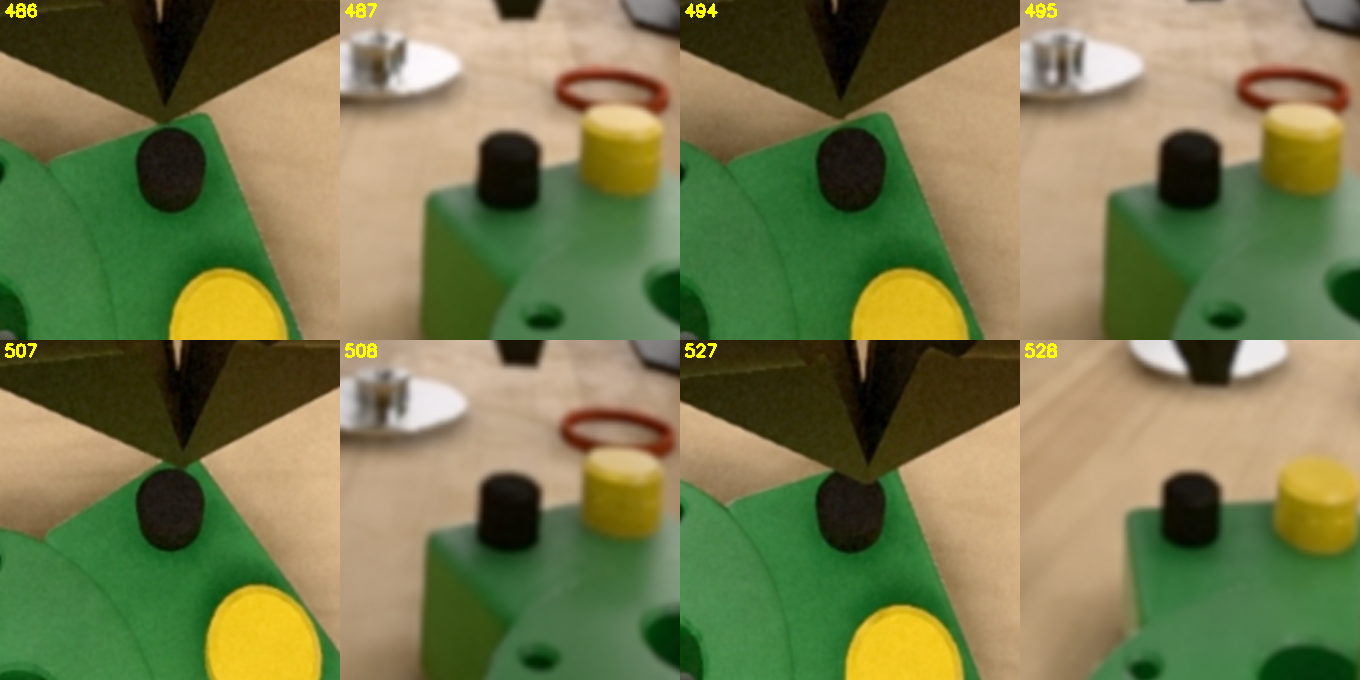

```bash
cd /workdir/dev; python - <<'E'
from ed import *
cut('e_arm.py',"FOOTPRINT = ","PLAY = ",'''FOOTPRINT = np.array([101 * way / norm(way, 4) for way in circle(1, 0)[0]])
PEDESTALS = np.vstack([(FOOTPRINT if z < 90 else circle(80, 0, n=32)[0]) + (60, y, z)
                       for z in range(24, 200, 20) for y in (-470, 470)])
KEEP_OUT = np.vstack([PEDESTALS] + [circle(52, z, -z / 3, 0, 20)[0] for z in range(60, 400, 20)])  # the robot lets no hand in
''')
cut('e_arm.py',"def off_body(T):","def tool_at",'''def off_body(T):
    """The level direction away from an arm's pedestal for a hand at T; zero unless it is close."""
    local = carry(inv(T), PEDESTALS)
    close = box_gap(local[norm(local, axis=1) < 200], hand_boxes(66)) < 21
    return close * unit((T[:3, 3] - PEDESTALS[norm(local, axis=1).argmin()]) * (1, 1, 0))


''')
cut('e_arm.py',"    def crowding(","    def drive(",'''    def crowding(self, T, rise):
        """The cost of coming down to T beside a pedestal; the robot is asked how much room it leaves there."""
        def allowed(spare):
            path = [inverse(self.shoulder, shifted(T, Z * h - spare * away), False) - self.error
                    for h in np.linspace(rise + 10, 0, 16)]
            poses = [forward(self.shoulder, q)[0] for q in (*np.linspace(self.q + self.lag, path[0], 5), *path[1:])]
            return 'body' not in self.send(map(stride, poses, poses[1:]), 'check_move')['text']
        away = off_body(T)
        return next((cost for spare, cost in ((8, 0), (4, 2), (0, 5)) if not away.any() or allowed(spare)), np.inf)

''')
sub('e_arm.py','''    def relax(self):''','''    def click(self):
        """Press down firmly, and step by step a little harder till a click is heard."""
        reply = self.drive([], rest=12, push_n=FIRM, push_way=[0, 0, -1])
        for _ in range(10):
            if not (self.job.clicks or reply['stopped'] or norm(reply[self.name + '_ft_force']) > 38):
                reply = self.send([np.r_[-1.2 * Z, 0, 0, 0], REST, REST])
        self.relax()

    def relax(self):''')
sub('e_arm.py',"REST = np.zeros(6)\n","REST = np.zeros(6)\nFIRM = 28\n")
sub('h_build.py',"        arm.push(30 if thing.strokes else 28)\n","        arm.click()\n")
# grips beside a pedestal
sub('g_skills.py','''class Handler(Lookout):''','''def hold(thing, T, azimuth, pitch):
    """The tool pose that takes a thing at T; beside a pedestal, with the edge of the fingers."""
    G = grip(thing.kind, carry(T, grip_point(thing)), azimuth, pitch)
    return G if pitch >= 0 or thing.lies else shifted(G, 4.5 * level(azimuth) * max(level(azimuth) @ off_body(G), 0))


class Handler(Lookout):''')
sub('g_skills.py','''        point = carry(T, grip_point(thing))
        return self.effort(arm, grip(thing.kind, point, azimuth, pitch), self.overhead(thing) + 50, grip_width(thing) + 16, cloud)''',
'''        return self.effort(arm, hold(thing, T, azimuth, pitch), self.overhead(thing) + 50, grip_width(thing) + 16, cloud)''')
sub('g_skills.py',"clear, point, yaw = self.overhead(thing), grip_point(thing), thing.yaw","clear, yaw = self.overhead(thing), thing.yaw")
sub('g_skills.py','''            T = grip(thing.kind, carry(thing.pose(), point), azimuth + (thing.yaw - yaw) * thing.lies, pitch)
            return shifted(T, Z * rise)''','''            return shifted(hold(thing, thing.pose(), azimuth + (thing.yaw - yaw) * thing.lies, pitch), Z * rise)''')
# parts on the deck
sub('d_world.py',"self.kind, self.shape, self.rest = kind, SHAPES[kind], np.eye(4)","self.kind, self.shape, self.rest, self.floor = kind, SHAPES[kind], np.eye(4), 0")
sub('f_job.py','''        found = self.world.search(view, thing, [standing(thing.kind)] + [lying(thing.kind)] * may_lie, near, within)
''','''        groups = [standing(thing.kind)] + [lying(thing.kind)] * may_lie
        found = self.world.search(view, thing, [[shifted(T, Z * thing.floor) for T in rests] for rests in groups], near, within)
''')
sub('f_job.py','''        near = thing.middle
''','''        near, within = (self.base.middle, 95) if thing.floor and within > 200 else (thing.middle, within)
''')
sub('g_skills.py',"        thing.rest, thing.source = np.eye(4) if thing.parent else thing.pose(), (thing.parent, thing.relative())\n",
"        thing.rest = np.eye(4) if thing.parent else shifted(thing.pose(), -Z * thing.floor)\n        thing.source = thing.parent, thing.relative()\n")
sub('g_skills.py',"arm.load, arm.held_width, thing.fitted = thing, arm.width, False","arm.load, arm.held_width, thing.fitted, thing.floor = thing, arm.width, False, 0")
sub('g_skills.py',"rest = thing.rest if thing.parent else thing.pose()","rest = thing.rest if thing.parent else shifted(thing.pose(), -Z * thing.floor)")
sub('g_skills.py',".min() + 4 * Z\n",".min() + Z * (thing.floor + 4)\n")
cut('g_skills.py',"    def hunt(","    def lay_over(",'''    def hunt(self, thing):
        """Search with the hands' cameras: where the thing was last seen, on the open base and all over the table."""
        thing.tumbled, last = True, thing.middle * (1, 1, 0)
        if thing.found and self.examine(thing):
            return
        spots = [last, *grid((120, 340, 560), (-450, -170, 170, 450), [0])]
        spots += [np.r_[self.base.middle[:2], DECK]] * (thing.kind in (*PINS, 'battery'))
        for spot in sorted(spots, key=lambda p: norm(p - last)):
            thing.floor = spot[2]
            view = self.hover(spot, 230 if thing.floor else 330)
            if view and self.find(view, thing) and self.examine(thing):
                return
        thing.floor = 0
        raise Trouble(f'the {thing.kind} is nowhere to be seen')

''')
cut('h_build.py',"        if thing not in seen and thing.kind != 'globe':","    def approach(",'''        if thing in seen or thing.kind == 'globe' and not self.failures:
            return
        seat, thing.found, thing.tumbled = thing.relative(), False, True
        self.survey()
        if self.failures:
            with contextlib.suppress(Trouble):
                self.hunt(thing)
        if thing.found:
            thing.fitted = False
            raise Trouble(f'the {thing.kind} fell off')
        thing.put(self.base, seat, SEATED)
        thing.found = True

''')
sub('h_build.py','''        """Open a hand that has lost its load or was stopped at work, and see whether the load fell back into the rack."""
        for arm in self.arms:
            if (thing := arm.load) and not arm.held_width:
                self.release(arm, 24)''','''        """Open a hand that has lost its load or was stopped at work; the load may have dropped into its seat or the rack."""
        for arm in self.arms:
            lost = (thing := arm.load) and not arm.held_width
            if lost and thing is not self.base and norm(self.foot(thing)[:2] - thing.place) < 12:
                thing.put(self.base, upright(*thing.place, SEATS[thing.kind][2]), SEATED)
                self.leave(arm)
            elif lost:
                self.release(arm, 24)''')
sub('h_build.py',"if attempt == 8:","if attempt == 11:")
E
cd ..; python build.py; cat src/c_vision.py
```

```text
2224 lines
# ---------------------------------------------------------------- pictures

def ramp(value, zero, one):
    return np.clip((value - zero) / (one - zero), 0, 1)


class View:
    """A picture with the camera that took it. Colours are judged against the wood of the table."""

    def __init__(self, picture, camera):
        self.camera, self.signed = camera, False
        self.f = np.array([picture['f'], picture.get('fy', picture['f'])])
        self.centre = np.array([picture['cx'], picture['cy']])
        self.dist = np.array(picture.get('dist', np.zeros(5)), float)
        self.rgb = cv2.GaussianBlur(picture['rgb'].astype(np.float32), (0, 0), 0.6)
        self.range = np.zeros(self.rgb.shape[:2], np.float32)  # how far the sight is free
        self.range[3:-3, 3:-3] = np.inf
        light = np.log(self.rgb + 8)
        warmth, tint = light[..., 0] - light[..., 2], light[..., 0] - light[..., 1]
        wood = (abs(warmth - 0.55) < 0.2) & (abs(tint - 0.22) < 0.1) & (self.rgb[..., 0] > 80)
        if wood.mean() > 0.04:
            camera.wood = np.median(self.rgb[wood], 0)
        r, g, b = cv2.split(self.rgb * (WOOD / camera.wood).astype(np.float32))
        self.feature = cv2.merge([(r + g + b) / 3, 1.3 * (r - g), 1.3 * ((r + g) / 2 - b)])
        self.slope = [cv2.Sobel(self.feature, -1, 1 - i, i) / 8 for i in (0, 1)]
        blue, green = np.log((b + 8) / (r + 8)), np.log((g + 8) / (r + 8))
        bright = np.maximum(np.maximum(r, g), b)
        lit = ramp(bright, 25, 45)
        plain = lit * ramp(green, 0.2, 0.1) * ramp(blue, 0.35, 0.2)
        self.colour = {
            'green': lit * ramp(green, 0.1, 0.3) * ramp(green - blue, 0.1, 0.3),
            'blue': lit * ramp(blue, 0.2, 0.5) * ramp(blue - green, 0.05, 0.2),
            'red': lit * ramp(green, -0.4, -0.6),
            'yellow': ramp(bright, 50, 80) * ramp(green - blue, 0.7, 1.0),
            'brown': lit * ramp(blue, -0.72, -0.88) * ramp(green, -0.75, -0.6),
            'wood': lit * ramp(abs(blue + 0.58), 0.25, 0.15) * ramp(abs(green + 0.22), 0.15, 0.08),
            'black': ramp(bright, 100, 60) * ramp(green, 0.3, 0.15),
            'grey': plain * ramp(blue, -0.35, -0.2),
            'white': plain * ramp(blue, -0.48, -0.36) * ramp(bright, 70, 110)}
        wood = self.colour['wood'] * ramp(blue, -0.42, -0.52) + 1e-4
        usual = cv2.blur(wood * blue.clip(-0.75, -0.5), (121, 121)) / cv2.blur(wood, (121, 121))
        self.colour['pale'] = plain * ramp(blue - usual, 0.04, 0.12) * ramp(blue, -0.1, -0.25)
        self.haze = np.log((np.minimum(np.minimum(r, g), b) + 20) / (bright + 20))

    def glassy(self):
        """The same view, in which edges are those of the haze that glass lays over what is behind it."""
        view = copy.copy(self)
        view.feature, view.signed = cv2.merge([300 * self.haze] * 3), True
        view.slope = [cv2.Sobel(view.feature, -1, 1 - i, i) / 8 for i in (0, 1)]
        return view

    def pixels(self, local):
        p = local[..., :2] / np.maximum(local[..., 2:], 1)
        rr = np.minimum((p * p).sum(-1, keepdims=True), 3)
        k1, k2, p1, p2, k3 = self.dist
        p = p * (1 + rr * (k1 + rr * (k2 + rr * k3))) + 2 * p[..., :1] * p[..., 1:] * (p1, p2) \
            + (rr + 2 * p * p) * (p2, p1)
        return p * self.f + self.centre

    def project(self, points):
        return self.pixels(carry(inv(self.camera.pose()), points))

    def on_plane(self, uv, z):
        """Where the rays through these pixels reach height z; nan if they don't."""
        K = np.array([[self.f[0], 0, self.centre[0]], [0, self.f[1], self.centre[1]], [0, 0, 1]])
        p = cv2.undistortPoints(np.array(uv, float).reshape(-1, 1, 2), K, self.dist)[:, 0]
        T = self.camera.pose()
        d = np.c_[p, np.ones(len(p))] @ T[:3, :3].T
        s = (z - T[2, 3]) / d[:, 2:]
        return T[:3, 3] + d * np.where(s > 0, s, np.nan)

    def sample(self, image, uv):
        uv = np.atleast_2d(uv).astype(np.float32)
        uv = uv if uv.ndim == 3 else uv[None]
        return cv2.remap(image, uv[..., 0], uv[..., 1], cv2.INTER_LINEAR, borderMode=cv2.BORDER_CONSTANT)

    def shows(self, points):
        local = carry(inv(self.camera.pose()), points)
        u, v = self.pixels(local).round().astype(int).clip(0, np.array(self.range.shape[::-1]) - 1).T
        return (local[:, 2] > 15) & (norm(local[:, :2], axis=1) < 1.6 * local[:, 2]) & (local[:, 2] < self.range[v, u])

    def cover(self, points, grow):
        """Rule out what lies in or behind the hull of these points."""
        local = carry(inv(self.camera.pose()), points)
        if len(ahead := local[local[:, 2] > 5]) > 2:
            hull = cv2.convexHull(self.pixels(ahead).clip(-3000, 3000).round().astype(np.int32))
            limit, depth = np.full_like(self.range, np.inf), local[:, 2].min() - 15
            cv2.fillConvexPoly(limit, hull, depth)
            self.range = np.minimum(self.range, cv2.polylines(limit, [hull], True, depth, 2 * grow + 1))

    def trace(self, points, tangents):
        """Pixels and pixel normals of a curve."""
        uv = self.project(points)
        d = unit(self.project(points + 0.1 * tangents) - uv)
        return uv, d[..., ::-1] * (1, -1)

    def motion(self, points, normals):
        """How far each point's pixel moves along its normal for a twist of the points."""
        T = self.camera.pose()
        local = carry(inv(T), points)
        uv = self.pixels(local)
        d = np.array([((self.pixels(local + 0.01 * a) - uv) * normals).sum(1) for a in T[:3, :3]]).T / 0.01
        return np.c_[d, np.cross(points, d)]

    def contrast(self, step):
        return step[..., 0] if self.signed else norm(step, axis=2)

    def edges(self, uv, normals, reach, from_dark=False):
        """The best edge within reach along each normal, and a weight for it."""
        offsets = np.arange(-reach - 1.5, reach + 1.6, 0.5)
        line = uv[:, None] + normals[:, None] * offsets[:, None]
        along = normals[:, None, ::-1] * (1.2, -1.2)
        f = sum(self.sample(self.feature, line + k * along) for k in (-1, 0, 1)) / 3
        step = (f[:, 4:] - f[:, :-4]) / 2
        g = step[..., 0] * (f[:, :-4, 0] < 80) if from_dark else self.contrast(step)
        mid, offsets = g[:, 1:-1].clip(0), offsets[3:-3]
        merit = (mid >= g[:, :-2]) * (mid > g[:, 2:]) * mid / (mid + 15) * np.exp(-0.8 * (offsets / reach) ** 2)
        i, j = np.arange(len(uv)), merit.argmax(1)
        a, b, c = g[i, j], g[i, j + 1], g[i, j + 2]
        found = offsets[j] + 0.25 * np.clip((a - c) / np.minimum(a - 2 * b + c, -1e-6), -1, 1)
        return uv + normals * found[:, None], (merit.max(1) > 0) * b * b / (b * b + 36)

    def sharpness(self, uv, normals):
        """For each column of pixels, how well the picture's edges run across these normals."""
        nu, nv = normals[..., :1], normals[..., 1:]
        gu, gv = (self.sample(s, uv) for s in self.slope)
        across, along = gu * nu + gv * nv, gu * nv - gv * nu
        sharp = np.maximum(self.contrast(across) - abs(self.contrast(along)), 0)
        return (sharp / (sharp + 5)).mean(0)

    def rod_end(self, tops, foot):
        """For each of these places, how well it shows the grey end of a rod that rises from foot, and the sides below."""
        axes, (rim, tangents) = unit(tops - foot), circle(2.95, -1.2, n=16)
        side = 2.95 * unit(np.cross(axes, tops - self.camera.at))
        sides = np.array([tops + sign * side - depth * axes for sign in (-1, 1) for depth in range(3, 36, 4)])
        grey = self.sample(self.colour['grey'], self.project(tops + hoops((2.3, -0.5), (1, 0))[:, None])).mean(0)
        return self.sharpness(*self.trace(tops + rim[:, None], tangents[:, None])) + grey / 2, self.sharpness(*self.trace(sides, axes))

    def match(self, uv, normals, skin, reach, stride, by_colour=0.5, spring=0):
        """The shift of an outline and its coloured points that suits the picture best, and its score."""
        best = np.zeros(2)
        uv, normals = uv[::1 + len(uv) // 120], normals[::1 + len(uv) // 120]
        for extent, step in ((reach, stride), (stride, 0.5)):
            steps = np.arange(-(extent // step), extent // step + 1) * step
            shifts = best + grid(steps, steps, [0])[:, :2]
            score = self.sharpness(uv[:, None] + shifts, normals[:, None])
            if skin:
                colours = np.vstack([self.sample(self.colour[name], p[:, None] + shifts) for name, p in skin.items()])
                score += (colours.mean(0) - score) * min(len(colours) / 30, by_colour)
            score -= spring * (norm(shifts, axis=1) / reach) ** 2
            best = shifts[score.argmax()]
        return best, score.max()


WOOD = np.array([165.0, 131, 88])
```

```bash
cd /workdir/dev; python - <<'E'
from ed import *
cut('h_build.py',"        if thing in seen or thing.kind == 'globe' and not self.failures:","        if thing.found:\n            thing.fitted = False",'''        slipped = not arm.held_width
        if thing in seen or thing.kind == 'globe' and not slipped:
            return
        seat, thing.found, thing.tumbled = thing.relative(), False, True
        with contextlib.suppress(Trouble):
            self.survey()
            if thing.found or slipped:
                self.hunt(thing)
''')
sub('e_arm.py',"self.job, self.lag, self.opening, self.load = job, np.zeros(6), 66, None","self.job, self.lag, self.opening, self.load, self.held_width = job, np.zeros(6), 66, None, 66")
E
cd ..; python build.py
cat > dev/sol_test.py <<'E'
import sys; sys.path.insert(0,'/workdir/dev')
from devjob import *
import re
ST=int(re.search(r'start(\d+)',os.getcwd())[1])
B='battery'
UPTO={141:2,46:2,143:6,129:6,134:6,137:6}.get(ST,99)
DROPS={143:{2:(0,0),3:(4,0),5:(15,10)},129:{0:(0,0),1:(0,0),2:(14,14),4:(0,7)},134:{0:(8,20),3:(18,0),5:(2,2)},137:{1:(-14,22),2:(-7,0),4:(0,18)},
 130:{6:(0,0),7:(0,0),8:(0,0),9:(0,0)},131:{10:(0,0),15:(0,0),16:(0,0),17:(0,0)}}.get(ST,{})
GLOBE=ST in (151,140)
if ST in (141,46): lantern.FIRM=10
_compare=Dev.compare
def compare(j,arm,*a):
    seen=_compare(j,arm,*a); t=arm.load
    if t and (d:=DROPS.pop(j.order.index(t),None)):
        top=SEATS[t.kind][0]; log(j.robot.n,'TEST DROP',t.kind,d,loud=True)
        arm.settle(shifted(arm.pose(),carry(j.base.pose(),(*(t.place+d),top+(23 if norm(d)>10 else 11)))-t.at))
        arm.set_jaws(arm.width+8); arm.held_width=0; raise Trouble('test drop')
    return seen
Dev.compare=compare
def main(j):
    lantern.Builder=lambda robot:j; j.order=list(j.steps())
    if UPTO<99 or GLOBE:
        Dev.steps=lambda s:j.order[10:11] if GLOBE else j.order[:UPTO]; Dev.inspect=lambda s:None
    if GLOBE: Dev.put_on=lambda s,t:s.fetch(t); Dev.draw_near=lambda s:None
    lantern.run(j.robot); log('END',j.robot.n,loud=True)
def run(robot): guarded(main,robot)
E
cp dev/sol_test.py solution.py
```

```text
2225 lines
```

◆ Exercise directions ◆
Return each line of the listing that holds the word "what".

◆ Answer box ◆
        """The same view, in which edges are those of the haze that glass lays over what is behind it."""
        """Rule out what lies in or behind the hull of these points."""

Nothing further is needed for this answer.